5.2. Questa interpretazione non si pone in contraddizione con la Risoluzione n. 79/E del 21.12.2020, richiamata dalla controricorrente, con la quale si è consentito al committente/cessionario in regime di split payment (si trattava, in quel caso, di un Ente pubblico) di chiedere il rimborso dell’imposta versata in eccedenza all’Agenzia nei casi in cui il prestatore/cedente non emette nota di variazione ex art. 26 d.P.R. n. 633/1972, perché tale omissione impedisce al primo di « computare maggiori versamenti effettuati a titolo di Iva a scomputo dei successivi versamenti Iva da effettuare nell’ambito del meccanismo della scissione dei pagamenti »; si tratta di ipotesi residuale ed eccezionale, riscontrabile nei casi di « soggetto che si rende irreperibile, avvenuta cessazione della partita Iva dell’impresa, o imprenditore individuale deceduto senza prosecuzione dell’attività da parte degli eredi, e, comunque, tutte le casisti che in cui l’app altatore non emettesse fattura per volontà contraria », in linea con il principio generale secondo cui l’azione diretta di rimborso del cessionario nei confronti dell’Erario è ammissibile soltanto quando il rimborso dell’IVA da parte del cedente «divenga impossibile o eccessivamente difficile» (v., infra , par. 7 e segg.).

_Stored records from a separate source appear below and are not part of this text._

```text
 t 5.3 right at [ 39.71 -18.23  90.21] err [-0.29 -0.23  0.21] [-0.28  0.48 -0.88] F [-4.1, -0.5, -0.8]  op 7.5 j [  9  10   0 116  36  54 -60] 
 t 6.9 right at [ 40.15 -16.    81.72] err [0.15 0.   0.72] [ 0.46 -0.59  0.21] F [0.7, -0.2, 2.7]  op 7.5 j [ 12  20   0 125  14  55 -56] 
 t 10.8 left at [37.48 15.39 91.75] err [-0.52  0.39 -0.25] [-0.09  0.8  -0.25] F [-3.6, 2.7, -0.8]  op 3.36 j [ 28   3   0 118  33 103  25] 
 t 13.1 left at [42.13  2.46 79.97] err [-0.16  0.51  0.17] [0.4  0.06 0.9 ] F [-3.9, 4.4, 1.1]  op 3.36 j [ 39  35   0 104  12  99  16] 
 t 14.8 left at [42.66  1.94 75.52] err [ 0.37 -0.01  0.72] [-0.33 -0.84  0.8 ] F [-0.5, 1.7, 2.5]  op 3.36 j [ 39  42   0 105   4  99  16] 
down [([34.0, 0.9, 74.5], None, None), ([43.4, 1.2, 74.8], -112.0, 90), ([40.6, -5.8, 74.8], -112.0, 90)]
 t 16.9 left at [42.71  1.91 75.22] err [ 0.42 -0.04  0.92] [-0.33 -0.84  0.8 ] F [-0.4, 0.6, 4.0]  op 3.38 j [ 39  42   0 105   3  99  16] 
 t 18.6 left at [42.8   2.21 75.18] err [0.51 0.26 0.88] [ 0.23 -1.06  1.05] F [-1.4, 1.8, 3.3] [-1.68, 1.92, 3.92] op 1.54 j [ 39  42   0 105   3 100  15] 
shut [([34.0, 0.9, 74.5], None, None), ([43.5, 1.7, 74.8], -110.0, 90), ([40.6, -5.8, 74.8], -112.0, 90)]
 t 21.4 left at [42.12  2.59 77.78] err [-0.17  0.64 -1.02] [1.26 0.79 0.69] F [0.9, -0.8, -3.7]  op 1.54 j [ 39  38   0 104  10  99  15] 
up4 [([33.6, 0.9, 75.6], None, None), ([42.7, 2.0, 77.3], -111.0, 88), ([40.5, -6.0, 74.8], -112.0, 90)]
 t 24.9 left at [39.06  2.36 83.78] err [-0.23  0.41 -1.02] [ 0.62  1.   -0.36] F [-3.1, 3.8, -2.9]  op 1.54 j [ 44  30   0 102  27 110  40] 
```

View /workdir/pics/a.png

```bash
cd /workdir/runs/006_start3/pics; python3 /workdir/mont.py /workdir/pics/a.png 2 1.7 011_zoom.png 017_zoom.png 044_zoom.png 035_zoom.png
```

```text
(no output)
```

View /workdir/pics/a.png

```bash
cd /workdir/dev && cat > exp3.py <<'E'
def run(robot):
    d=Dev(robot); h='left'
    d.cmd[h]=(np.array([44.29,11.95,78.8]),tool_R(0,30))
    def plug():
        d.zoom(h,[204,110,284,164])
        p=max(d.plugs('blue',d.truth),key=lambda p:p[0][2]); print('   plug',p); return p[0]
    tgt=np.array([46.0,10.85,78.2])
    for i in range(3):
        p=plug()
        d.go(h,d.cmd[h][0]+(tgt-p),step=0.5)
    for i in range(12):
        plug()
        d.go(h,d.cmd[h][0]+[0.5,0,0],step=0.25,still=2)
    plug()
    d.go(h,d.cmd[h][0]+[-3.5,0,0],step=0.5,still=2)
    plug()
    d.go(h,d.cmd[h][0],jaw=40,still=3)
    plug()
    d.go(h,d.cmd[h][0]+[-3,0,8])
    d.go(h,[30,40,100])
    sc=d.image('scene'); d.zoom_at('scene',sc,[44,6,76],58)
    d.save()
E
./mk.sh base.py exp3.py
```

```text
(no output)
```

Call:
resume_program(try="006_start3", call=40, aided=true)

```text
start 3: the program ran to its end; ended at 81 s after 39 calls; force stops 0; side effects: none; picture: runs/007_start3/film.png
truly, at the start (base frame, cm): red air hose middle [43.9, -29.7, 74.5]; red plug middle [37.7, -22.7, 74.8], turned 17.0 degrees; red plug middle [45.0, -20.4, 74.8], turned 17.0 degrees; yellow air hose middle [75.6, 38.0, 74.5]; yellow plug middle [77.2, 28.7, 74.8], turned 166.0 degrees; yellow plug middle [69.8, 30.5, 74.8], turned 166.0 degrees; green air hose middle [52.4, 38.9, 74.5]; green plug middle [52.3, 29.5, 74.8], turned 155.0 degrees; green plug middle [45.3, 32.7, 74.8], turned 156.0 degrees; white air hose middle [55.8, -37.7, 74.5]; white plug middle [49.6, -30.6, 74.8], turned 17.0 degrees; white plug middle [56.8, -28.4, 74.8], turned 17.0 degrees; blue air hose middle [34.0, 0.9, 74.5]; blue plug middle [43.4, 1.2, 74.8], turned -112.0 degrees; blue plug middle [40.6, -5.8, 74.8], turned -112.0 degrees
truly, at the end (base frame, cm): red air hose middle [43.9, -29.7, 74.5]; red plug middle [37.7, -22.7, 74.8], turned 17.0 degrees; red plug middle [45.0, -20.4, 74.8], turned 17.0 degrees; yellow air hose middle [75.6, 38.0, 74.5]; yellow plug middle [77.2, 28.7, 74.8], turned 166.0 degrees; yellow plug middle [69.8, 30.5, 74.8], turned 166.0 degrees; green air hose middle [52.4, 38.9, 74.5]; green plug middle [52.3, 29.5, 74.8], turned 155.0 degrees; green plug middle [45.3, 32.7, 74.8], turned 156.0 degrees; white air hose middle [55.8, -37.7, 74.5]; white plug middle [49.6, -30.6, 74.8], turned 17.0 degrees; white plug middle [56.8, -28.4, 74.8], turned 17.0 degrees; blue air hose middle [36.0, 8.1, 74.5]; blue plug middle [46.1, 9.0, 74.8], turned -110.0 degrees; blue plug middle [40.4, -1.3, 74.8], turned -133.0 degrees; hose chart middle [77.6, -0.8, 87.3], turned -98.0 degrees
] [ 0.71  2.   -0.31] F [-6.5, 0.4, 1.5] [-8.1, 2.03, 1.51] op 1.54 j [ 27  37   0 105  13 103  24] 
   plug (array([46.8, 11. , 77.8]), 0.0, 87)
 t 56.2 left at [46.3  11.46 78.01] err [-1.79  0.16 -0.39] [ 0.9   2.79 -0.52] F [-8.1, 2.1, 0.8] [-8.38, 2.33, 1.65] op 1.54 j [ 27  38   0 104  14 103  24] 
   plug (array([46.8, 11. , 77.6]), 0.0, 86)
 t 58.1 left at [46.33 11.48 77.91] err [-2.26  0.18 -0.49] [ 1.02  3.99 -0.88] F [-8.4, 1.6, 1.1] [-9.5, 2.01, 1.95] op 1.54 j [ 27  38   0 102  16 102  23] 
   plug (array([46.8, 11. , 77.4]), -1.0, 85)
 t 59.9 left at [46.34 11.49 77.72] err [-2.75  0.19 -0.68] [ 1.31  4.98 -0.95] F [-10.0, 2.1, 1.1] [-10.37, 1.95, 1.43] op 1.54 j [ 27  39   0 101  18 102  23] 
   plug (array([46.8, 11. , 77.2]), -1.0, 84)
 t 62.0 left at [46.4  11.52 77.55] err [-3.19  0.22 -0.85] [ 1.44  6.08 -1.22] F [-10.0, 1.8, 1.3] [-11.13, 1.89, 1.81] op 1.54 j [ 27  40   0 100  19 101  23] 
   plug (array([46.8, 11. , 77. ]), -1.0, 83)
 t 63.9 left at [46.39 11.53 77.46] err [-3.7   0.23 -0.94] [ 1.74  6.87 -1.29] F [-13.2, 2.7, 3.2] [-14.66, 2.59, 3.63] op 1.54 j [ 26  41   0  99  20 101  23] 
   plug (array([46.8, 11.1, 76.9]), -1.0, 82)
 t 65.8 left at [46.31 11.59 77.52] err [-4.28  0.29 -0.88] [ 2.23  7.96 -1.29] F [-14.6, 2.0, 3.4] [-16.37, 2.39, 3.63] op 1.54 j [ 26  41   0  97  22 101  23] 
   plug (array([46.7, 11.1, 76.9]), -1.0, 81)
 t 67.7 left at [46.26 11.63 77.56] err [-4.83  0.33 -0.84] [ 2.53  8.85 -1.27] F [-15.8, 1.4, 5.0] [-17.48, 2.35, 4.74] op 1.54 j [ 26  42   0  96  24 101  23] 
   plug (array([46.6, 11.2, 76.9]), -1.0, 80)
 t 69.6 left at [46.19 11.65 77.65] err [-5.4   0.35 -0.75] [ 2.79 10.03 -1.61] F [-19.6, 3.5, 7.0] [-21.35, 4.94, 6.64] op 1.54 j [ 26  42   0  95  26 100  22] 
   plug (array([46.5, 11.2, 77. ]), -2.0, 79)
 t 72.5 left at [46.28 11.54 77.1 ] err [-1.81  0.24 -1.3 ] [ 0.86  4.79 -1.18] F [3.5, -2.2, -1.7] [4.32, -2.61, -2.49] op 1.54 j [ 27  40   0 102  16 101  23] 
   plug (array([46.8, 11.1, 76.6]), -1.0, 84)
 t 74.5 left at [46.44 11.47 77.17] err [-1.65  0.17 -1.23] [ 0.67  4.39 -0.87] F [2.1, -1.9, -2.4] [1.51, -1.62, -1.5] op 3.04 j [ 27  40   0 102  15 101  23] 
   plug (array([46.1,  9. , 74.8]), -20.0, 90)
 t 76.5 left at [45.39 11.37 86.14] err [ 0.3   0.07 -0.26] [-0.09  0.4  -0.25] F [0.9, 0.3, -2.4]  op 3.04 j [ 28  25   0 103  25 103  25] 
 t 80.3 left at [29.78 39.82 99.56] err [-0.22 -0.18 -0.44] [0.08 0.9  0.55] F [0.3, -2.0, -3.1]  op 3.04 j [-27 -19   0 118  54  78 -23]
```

Tanto premesso, come noto, secondo la tradizionale ricostruzione dei rapporti in tema di IVA dal compimento di un’operazione imponibile discendono tre rapporti fra di loro autonomi: l’uno tra l’amministrazione finanziaria e il cedente, relativamente al pagamento dell’imposta, l’altro tra il cedente ed il cessionario, in ordine alla rivalsa, e il terzo tra l’amministrazione ed il cessionario, soggetto IVA, per ciò che attiene alla detrazione dell’imposta assolta in via di rivalsa. Questi rapporti, pur essendo collegati, non interferiscono tra loro: pertanto, il cedente non può
opporre al cessionario, il quale agisca nei suoi confronti per restituzione dell’indebito, l’avvenuto versamento dell’imposta; il cessionario non può opporre all’amministrazione, che escluda la detrazione dell’imposta erroneamente liquidata in fattura, che l’imposta è stata assolta in via di rivalsa e versata all’amministrazione medesima; il prestatore che abbia proceduto, in favore dell’erario, a un versamento iva superiore al dovuto è legittimato a pretendere il rimborso dall’amministrazione finanziaria, non ostandovi la circostanza che abbia recuperato mediante rivalsa la pretesa eccedenza d’imposta dal committente (v. Cass. n. 4020 del 2012; Cass. n.780 del 2017; Cass. n. 23288 del 2018).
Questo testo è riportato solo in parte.